Posts Tagged 'FEF!'

Things go South

Sometimes, the best way to end things, is to initiate them.

~ V. Shnodgrate, Renowned PL Poet

UntitledSo, the professor was in the lodge, surrounded by all these evil people with guns.

And Count Mastoid was there.

“Take off his mask,” Count Mastoid repeated.

He was talking about me, of course. This professor had an epic spy mask on.

But no one was making a move.

So, the professor, being the genial fellow he is (usually), I took it off.

“Who are you?” the count asked.

“I’m Professor VJ Duke, of course,” I said. Straight up. Honest. My goals in life.

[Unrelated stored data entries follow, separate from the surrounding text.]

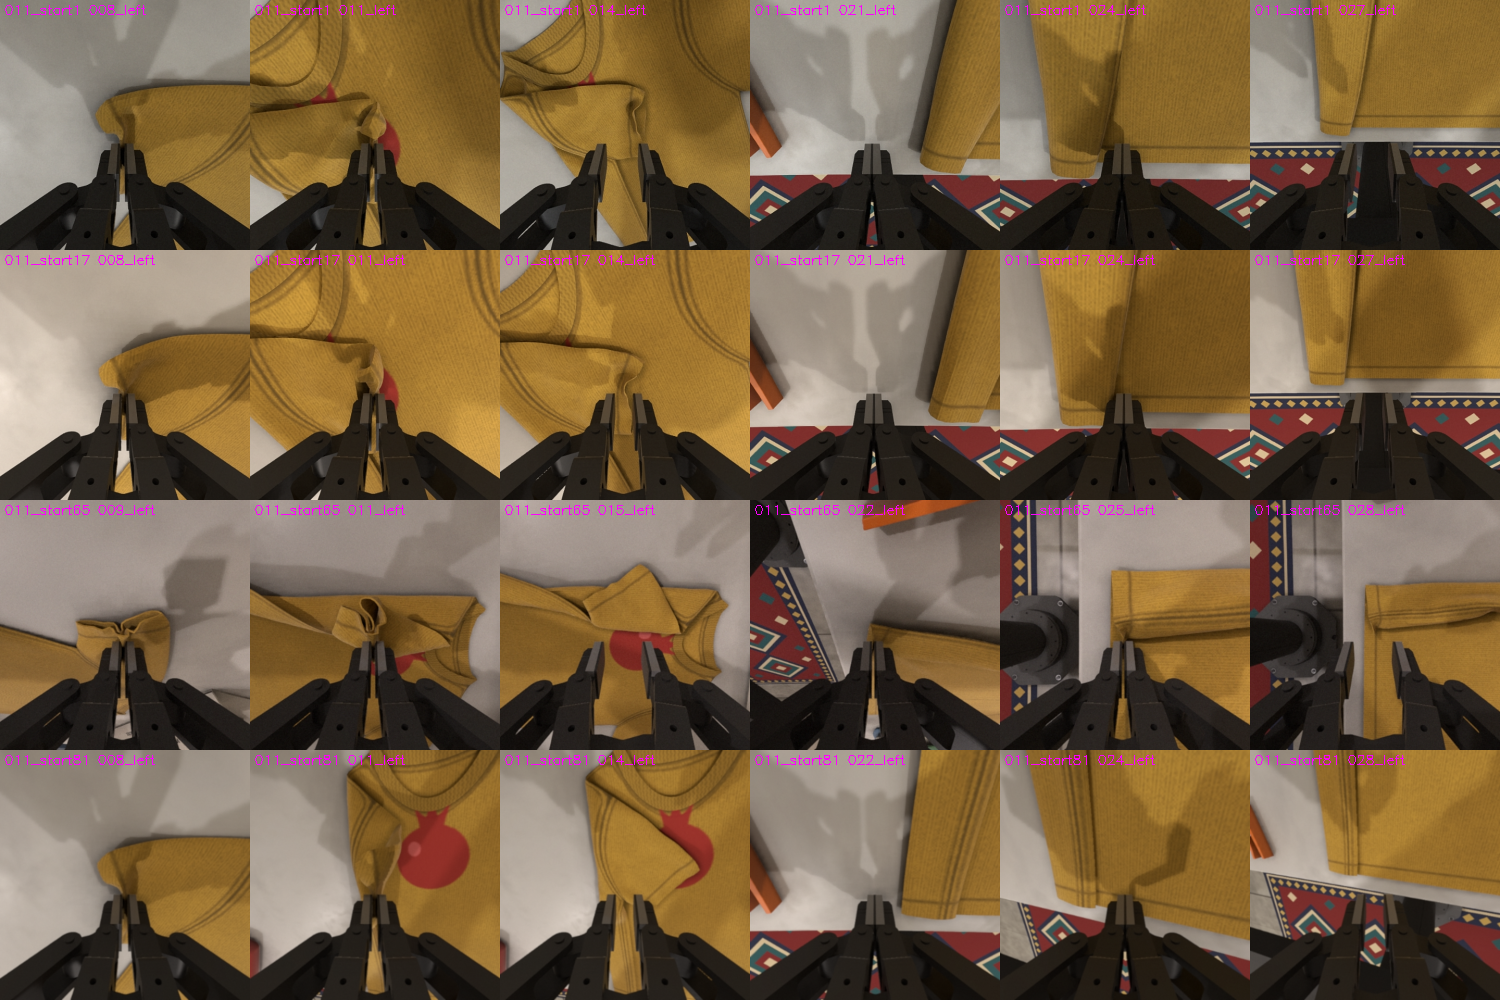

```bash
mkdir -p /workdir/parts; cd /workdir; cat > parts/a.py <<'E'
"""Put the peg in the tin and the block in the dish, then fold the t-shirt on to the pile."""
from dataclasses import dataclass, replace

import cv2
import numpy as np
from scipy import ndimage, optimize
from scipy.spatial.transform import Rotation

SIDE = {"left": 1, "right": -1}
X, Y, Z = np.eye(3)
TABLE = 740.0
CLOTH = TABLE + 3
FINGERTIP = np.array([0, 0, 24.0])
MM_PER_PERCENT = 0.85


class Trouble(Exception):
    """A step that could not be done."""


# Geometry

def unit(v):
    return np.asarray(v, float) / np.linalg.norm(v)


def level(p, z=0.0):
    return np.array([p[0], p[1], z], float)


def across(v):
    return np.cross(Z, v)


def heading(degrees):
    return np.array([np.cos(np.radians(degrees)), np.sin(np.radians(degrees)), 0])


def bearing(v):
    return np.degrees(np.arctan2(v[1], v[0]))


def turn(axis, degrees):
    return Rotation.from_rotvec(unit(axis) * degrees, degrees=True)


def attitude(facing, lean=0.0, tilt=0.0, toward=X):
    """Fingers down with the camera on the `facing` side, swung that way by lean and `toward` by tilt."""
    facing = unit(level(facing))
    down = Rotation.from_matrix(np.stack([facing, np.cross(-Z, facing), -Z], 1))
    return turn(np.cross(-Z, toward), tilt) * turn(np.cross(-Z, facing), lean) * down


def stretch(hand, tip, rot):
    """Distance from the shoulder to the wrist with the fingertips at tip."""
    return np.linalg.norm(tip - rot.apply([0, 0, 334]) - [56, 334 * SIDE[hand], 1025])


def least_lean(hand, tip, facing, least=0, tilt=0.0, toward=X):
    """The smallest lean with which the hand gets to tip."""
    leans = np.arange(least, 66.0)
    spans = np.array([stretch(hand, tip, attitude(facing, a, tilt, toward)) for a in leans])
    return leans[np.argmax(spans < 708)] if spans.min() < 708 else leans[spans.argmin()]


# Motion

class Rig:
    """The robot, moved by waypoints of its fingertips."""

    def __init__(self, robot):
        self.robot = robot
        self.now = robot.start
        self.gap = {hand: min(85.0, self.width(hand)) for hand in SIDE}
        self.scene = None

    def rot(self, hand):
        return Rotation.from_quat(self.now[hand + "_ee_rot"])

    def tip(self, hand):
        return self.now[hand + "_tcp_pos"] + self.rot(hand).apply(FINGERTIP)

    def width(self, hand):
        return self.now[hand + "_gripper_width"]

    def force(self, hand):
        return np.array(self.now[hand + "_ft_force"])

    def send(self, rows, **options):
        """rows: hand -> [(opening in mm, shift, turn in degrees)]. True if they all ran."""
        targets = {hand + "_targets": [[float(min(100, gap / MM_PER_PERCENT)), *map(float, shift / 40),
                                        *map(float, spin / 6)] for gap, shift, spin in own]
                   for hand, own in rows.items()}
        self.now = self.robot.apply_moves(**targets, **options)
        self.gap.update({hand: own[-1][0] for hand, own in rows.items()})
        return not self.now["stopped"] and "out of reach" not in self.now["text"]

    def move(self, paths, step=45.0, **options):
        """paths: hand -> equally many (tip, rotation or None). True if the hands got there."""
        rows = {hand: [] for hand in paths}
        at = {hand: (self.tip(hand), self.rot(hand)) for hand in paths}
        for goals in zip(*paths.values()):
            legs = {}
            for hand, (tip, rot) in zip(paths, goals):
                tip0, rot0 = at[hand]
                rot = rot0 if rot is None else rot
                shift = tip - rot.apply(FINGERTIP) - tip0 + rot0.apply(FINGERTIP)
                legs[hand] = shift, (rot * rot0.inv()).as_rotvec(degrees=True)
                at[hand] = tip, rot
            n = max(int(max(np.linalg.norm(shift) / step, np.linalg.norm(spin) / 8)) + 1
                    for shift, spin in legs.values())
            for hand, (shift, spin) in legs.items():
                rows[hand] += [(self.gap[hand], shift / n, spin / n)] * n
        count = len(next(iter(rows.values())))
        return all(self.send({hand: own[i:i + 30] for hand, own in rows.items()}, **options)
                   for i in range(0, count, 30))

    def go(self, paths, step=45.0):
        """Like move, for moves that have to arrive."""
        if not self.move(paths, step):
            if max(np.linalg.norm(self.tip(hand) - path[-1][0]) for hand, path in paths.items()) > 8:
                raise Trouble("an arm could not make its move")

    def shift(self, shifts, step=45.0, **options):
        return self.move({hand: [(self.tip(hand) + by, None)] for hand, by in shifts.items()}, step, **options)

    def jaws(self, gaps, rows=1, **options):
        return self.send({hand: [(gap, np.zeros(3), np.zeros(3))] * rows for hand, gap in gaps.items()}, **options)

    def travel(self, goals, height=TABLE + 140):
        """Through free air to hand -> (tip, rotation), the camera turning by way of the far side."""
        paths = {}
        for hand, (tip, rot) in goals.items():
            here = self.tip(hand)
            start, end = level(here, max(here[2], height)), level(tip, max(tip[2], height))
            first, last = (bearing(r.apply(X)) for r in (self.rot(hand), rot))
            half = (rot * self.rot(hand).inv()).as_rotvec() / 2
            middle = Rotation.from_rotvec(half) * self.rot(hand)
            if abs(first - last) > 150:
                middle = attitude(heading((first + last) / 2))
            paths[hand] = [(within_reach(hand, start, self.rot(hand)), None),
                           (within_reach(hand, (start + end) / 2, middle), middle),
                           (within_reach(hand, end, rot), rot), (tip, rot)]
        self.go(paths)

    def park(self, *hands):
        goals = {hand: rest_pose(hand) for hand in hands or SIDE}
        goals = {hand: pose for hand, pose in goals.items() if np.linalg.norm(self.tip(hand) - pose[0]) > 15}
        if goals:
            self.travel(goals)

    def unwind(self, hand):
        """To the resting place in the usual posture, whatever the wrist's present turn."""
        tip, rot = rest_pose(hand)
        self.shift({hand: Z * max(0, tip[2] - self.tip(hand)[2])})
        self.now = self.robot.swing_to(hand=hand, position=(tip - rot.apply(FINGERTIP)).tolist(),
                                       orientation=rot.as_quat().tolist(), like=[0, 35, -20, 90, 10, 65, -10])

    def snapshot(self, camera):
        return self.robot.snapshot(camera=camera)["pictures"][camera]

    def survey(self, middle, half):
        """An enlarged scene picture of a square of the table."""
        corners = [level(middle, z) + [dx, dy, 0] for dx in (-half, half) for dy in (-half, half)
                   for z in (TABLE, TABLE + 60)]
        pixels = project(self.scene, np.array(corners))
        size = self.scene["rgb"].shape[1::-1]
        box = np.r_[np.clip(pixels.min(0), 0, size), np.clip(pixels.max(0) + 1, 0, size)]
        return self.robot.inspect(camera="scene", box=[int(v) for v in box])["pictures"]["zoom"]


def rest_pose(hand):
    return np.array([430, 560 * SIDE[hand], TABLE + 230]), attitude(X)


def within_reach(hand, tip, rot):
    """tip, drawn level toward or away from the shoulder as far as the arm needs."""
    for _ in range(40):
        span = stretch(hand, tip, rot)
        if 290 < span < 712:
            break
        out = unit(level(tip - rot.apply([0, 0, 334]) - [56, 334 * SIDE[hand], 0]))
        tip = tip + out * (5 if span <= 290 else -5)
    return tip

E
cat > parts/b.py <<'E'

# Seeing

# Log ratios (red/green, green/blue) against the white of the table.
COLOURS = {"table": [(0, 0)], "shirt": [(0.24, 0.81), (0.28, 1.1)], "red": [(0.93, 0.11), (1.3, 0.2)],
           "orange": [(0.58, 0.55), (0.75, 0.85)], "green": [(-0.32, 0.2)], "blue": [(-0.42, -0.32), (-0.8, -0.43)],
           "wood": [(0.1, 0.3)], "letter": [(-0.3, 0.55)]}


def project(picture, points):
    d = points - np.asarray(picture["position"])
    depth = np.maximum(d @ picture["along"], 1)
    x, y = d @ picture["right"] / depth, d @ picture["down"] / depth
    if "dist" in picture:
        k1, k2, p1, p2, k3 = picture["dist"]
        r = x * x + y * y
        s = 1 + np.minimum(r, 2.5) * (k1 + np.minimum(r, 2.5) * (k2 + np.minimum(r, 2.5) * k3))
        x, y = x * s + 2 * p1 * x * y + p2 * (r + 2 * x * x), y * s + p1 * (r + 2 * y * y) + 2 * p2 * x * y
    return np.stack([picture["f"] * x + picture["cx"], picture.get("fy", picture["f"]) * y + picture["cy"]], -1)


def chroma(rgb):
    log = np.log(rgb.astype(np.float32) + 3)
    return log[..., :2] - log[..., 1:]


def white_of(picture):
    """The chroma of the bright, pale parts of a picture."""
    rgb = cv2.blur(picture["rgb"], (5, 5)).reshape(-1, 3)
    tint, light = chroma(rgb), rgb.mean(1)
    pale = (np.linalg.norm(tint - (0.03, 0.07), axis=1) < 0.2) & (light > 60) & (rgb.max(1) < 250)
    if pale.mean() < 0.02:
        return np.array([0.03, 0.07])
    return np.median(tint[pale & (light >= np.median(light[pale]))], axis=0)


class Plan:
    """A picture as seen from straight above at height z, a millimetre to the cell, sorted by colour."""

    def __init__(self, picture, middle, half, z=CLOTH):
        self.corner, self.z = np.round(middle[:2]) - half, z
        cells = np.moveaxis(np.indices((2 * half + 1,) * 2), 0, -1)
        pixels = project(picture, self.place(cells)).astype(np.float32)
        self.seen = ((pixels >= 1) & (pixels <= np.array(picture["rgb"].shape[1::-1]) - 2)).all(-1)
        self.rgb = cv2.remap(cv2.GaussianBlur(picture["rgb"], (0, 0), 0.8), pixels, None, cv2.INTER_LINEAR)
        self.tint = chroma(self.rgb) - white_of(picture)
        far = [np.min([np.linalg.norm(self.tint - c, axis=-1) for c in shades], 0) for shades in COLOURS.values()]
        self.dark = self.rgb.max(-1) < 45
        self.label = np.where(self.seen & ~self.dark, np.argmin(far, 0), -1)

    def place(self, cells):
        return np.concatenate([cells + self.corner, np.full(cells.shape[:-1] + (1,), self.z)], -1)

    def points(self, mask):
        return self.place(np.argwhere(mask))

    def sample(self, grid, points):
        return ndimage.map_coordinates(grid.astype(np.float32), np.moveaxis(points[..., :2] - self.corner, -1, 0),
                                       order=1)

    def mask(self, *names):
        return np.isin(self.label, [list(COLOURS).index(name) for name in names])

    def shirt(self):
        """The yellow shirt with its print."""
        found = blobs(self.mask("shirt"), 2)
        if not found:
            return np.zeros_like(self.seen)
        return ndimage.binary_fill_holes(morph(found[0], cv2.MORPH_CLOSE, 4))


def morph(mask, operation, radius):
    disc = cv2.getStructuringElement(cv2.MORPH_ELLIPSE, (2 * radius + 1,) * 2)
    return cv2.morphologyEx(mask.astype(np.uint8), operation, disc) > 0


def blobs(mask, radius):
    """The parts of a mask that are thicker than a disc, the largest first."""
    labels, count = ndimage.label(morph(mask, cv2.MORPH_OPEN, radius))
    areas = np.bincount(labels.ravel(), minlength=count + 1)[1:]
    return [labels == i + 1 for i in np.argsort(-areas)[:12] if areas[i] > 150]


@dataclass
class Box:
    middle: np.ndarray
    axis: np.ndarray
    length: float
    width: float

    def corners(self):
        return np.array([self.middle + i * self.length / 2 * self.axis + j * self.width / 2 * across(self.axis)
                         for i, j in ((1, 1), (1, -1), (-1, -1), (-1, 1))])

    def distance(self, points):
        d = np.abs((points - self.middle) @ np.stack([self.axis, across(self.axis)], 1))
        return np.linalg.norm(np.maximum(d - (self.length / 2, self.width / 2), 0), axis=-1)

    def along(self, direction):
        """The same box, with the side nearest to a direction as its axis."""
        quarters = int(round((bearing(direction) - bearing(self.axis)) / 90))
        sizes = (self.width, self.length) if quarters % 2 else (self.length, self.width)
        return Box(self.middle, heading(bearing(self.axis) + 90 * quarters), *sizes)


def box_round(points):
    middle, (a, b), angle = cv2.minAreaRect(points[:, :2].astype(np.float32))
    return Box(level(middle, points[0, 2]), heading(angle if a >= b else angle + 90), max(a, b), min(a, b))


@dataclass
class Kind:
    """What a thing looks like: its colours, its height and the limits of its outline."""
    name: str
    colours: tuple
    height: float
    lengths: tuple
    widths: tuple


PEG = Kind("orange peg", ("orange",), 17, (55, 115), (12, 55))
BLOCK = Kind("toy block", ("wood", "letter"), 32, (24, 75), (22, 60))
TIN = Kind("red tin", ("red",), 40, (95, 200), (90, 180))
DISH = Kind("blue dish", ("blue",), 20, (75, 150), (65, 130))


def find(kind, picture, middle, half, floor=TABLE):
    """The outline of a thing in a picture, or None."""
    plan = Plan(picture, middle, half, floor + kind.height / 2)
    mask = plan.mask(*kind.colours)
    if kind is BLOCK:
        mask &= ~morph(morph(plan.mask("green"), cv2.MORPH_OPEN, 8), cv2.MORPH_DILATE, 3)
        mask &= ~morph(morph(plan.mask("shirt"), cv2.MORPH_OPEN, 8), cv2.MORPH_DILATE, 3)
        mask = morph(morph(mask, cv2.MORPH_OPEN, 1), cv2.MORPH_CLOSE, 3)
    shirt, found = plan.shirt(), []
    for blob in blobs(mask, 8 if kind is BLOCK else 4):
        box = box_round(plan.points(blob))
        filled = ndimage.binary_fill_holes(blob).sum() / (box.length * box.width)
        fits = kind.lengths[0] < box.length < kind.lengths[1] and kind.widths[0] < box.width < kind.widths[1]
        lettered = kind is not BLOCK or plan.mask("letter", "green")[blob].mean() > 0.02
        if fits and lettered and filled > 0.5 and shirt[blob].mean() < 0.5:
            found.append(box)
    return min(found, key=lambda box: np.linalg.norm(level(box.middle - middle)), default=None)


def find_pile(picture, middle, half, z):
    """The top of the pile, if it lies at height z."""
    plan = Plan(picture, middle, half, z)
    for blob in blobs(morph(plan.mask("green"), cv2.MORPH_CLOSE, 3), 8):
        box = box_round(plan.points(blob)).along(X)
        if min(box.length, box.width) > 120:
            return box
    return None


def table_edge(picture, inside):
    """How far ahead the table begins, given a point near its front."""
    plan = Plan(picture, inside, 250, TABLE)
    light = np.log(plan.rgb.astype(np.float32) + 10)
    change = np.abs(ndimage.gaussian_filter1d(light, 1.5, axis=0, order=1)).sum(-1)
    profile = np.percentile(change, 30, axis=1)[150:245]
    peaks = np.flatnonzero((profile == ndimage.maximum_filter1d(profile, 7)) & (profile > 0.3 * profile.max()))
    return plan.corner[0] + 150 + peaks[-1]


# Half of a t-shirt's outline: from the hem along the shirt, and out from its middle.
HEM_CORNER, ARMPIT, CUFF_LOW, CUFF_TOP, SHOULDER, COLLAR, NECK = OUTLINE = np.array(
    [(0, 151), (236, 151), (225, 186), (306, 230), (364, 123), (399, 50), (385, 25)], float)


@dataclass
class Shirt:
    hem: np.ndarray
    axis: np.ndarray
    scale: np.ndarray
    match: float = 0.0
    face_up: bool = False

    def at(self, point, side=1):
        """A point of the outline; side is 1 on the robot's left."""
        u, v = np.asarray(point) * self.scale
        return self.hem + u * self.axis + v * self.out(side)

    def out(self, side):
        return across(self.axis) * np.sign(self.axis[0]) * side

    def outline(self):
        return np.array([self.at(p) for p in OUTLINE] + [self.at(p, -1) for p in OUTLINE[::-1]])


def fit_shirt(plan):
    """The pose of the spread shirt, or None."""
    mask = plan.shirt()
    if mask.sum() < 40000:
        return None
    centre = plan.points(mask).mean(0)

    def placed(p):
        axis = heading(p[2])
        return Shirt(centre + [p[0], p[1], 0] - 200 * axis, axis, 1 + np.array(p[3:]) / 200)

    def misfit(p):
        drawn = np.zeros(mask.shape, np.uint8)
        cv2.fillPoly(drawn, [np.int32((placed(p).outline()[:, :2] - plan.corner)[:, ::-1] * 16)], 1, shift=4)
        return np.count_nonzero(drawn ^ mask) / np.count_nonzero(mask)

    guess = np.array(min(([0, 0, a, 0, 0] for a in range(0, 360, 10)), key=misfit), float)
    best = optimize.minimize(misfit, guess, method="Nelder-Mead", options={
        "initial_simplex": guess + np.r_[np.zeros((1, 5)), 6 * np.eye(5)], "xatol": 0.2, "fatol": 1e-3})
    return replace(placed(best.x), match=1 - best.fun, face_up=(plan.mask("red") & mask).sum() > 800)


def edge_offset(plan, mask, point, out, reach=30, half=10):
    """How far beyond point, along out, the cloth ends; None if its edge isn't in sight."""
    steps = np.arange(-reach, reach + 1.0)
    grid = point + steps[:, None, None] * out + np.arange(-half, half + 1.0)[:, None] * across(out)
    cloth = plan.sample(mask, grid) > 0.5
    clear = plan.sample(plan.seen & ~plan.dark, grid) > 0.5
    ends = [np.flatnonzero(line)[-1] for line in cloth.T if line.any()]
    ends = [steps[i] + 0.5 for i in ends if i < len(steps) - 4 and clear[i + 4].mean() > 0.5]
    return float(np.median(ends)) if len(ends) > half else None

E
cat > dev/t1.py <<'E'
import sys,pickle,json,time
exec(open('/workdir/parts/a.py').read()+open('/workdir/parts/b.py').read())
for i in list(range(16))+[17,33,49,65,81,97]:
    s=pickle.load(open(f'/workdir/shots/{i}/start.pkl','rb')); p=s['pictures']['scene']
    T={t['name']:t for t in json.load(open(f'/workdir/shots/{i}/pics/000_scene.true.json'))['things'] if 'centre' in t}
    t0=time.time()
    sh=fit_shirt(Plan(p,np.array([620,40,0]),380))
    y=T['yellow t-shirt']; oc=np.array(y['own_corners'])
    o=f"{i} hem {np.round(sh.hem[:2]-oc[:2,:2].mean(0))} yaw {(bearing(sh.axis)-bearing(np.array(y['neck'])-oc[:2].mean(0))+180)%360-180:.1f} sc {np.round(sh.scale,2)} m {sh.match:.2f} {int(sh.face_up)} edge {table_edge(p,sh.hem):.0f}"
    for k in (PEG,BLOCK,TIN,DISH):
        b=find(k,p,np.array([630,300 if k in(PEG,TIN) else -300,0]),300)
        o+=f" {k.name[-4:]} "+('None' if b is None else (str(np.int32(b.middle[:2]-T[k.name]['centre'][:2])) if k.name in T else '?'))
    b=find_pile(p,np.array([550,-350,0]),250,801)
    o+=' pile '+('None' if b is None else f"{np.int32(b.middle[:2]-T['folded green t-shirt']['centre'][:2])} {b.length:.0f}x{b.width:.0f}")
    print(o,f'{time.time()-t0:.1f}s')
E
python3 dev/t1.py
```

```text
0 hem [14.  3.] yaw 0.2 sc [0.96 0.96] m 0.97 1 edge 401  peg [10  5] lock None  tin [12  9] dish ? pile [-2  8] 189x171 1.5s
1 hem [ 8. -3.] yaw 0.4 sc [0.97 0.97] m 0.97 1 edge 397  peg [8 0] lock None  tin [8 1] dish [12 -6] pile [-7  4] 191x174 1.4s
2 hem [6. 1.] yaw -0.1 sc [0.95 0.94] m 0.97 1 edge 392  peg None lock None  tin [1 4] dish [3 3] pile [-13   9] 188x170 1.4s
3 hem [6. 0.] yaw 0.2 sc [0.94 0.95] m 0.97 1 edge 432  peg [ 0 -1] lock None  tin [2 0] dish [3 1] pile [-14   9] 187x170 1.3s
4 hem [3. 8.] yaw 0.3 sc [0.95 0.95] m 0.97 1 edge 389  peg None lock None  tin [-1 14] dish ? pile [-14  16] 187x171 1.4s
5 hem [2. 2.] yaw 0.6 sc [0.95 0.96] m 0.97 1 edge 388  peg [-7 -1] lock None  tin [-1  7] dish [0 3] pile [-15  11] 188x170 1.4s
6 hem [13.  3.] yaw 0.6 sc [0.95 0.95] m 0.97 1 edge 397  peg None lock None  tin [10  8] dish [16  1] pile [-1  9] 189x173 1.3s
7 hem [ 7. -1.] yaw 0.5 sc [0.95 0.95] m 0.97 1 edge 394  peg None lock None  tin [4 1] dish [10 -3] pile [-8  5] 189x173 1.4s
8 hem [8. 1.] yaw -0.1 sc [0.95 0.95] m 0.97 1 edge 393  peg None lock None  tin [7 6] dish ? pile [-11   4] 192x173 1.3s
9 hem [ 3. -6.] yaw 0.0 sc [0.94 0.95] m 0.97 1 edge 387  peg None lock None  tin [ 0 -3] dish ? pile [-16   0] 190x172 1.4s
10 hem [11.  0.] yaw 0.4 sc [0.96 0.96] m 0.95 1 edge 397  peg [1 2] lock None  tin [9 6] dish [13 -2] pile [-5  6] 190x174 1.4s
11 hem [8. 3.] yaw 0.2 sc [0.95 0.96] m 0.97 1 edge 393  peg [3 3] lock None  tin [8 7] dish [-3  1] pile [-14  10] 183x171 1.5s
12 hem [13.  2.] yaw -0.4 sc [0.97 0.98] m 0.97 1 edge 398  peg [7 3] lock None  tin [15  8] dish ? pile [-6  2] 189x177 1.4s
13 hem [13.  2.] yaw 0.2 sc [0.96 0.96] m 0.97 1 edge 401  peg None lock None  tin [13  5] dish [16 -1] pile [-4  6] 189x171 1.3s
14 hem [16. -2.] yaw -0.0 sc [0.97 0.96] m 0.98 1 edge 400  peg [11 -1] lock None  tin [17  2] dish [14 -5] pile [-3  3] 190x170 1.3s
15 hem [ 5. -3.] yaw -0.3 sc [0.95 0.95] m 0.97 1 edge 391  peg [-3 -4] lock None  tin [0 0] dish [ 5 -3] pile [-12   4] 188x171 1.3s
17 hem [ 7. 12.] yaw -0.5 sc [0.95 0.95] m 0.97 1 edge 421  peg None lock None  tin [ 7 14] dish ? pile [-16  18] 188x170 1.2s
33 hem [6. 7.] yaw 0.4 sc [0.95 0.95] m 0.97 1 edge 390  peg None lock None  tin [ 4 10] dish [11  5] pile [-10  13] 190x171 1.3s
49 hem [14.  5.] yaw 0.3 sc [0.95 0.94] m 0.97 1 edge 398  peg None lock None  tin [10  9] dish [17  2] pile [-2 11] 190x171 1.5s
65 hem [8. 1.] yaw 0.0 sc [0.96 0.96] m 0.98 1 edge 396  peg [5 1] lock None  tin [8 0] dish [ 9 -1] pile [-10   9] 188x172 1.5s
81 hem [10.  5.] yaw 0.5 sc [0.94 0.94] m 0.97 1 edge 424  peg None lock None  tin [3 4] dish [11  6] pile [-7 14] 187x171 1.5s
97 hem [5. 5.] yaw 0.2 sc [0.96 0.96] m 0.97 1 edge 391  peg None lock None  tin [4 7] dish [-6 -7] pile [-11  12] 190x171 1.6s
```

That puzzled him right up the middle for a second or two.

“Why do you want to kill me?”

Time to epic obfuscate. I looked about at all the men with guns surrounding me. “Doesn’t seem like I’m the one trying to kill anyone, you know.”

He didn’t buy it. “You know what I mean.”

Now it was time to tell a few little lies.

Here’s the thing, see, a little lie plus another little lie, doesn’t really equal a big, fat lie. Rather, they equal two little lies. Don’t ask me why. It’s just how lies function in mathematics. #thisiskindatruebtw

Anyways and some, this professor said:

“I didn’t want to kill you, of many courses. I was just…” And I trailed off.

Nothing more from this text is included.